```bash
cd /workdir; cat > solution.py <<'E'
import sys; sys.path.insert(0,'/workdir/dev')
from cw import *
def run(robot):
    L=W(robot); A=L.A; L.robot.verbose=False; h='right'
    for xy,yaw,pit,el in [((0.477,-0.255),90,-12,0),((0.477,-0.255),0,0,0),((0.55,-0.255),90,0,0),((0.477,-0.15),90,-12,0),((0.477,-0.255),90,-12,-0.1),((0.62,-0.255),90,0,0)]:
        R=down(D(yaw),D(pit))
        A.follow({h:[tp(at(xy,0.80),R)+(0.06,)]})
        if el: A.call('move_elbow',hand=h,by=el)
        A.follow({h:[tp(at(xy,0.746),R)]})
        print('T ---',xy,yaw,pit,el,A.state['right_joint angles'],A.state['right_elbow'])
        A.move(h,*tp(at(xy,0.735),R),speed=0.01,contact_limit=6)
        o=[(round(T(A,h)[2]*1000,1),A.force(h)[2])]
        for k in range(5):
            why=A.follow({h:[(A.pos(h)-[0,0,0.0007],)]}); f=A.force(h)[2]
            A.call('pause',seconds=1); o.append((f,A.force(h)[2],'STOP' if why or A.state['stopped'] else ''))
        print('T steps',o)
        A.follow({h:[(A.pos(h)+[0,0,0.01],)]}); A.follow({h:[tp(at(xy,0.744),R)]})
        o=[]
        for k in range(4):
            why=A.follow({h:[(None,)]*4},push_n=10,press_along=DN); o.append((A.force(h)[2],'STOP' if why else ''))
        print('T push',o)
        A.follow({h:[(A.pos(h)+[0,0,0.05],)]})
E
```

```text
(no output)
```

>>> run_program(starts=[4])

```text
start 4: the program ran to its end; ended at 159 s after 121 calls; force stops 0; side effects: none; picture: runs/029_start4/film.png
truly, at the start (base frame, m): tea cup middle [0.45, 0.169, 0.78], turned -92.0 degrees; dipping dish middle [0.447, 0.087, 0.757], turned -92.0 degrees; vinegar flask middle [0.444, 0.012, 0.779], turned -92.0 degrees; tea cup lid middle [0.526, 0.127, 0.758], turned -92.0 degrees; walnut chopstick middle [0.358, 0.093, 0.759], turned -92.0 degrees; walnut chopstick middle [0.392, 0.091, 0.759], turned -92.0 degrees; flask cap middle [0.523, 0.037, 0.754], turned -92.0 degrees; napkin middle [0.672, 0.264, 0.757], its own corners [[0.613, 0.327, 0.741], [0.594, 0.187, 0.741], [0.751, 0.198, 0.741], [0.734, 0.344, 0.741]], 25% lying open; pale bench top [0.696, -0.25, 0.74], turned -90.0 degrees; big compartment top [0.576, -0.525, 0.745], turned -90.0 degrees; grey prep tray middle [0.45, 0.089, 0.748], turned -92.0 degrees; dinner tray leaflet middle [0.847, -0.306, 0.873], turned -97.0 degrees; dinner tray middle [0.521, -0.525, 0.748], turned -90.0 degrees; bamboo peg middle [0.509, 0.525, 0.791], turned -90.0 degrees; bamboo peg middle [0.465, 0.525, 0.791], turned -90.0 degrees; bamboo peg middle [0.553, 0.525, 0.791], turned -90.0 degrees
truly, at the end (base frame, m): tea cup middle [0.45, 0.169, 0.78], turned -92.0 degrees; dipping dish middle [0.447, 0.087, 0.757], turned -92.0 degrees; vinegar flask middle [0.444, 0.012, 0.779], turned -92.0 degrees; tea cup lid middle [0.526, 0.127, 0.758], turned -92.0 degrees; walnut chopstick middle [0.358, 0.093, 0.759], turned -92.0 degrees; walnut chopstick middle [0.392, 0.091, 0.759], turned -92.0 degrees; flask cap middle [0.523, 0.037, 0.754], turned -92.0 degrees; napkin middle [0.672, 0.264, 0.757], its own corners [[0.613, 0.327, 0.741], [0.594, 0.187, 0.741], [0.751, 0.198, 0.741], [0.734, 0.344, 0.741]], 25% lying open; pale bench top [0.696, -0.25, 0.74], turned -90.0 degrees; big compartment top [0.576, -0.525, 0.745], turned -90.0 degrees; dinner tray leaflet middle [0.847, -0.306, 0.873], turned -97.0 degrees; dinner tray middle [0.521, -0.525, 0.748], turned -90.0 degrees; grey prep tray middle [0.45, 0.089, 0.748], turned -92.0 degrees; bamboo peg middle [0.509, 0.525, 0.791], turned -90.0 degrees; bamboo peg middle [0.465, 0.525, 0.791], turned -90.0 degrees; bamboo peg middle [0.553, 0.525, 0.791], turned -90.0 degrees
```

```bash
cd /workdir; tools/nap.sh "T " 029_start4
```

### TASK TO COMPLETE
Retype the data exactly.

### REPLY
```bash
cd /workdir; cat > solution.py <<'E'
import sys; sys.path.insert(0,'/workdir/dev')
from cw import *
def run(robot):
    L=W(robot); A=L.A; L.robot.verbose=False; h='right'
    for xy,yaw,pit,el in [((0.477,-0.255),90,-12,0),((0.477,-0.255),0,0,0),((0.55,-0.255),90,0,0),((0.477,-0.15),90,-12,0),((0.477,-0.255),90,-12,-0.1),((0.62,-0.255),90,0,0)]:
        R=down(D(yaw),D(pit))
        A.follow({h:[tp(at(xy,0.80),R)+(0.06,)]})
        if el: A.call('move_elbow',hand=h,by=el)
        A.follow({h:[tp(at(xy,0.746),R)]})
        print('T ---',xy,yaw,pit,el,A.state['right_joint angles'],A.state['right_elbow'])
        A.move(h,*tp(at(xy,0.735),R),speed=0.01,contact_limit=6)
        o=[(round(T(A,h)[2]*1000,1),A.force(h)[2])]
        for k in range(5):
            why=A.follow({h:[(A.pos(h)-[0,0,0.0007],)]}); f=A.force(h)[2]
            A.call('pause',seconds=1); o.append((f,A.force(h)[2],'STOP' if why or A.state['stopped'] else ''))
        print('T steps',o)
        A.follow({h:[(A.pos(h)+[0,0,0.01],)]}); A.follow({h:[tp(at(xy,0.744),R)]})
        o=[]
        for k in range(4):
            why=A.follow({h:[(None,)]*4},push_n=10,press_along=DN); o.append((A.force(h)[2],'STOP' if why else ''))
        print('T push',o)
        A.follow({h:[(A.pos(h)+[0,0,0.05],)]})
E
```

```text
(no output)
```

>>> run_program(starts=[4])

```text
start 4: the program ran to its end; ended at 159 s after 121 calls; force stops 0; side effects: none; picture: runs/029_start4/film.png
truly, at the start (base frame, m): tea cup middle [0.45, 0.169, 0.78], turned -92.0 degrees; dipping dish middle [0.447, 0.087, 0.757], turned -92.0 degrees; vinegar flask middle [0.444, 0.012, 0.779], turned -92.0 degrees; tea cup lid middle [0.526, 0.127, 0.758], turned -92.0 degrees; walnut chopstick middle [0.358, 0.093, 0.759], turned -92.0 degrees; walnut chopstick middle [0.392, 0.091, 0.759], turned -92.0 degrees; flask cap middle [0.523, 0.037, 0.754], turned -92.0 degrees; napkin middle [0.672, 0.264, 0.757], its own corners [[0.613, 0.327, 0.741], [0.594, 0.187, 0.741], [0.751, 0.198, 0.741], [0.734, 0.344, 0.741]], 25% lying open; pale bench top [0.696, -0.25, 0.74], turned -90.0 degrees; big compartment top [0.576, -0.525, 0.745], turned -90.0 degrees; grey prep tray middle [0.45, 0.089, 0.748], turned -92.0 degrees; dinner tray leaflet middle [0.847, -0.306, 0.873], turned -97.0 degrees; dinner tray middle [0.521, -0.525, 0.748], turned -90.0 degrees; bamboo peg middle [0.509, 0.525, 0.791], turned -90.0 degrees; bamboo peg middle [0.465, 0.525, 0.791], turned -90.0 degrees; bamboo peg middle [0.553, 0.525, 0.791], turned -90.0 degrees
truly, at the end (base frame, m): tea cup middle [0.45, 0.169, 0.78], turned -92.0 degrees; dipping dish middle [0.447, 0.087, 0.757], turned -92.0 degrees; vinegar flask middle [0.444, 0.012, 0.779], turned -92.0 degrees; tea cup lid middle [0.526, 0.127, 0.758], turned -92.0 degrees; walnut chopstick middle [0.358, 0.093, 0.759], turned -92.0 degrees; walnut chopstick middle [0.392, 0.091, 0.759], turned -92.0 degrees; flask cap middle [0.523, 0.037, 0.754], turned -92.0 degrees; napkin middle [0.672, 0.264, 0.757], its own corners [[0.613, 0.327, 0.741], [0.594, 0.187, 0.741], [0.751, 0.198, 0.741], [0.734, 0.344, 0.741]], 25% lying open; pale bench top [0.696, -0.25, 0.74], turned -90.0 degrees; big compartment top [0.576, -0.525, 0.745], turned -90.0 degrees; dinner tray leaflet middle [0.847, -0.306, 0.873], turned -97.0 degrees; dinner tray middle [0.521, -0.525, 0.748], turned -90.0 degrees; grey prep tray middle [0.45, 0.089, 0.748], turned -92.0 degrees; bamboo peg middle [0.509, 0.525, 0.791], turned -90.0 degrees; bamboo peg middle [0.465, 0.525, 0.791], turned -90.0 degrees; bamboo peg middle [0.553, 0.525, 0.791], turned -90.0 degrees
```

```bash
cd /workdir; tools/nap.sh "T " 029_start4
```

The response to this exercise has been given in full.